B7-1-8 Comparison Between Microwave Plasma and PI3 Nitriding of Aluminum.
F. Rossi (European Commission, Joint Research Centre, Italy); K. Spyradek Hahn (Forschung Zentrum Seibersdorf, Austria); R. Sonnleitner (Forschung Zentrum Seiberdorf, Austria)
Nitriding of Al alloys has been performed with microwave plasma and PI3. The parametric study illustrates the influence of gas composition,temperature, ion flux and energy of the impinging species. TEM study oif the nitrided layers shows the formation of AlN. The condition of formation of AlN depends strongly on temperature which imposes the diffusion of Al and N as well as resputtering of the modified layer.
B7-1-9 A Study on the Cavitation Resistance of Ion Nitrided Steel
K.C. Chen, J.H. He, W.H. Huang (Feng Chia University, Taiwan)
Cavitation is a common deterioration process of a material resulting from high-speed fluid attack. Surface treatments are usually preferably considered to promote cavitation resistance because of economic reasons and longer durability performances. The cavitation behaviours of ion nitrided carbon steel, the response of nitriding layer to various cavitation environments, in particular were studied. An ASTM G32-85 standard method was conducted to proceed cavitation test in fresh water, 3.5wt% NaCl, and 3.5wt% HCl aqueous electrolyte, respectively. Experimental results show that nitriding of steel would reduce the cavitation rate of the S48C steel in fresh water. This is due to the hard-nitrided surface that can resist mechanical damage. Electrochemical corrosion plays a part in the case of 3.5wt% NaCl and 3.5wt% HCl electrolyte.

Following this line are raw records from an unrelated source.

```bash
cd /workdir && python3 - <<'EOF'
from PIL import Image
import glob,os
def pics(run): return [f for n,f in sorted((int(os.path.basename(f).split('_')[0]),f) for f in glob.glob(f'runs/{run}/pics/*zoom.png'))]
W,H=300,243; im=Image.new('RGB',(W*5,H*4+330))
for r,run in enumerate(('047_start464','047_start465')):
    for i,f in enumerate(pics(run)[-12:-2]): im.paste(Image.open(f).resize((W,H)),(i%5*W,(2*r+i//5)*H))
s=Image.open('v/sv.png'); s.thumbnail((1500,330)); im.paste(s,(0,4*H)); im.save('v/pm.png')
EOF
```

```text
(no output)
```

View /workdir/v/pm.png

Ion nitrided specimens in the 3.5wt% NaCl electrolyte therefore show higher cavitation weight loss than that in fresh water. However, the nitriding layer decreases cavitation rate of the nitrided steel. Ion nitrided specimen in the 3.5wt% HCl electrolyte subjecting primarily for electrochemical attack to the nitriding layer shows inferior cavitation resistance than blank steel. This can be proved by the polarization test, for which the nitrided steel has higher corrosion current than blank steel. Therefore, the method of surface modification should be properly determined depending on what electrolyte would be used. Ion nitriding of carbon steel in our case is suitable for fresh water and 3.5wt% NaCl electrolyte, but not for 3.5wt% HCl electrolyte.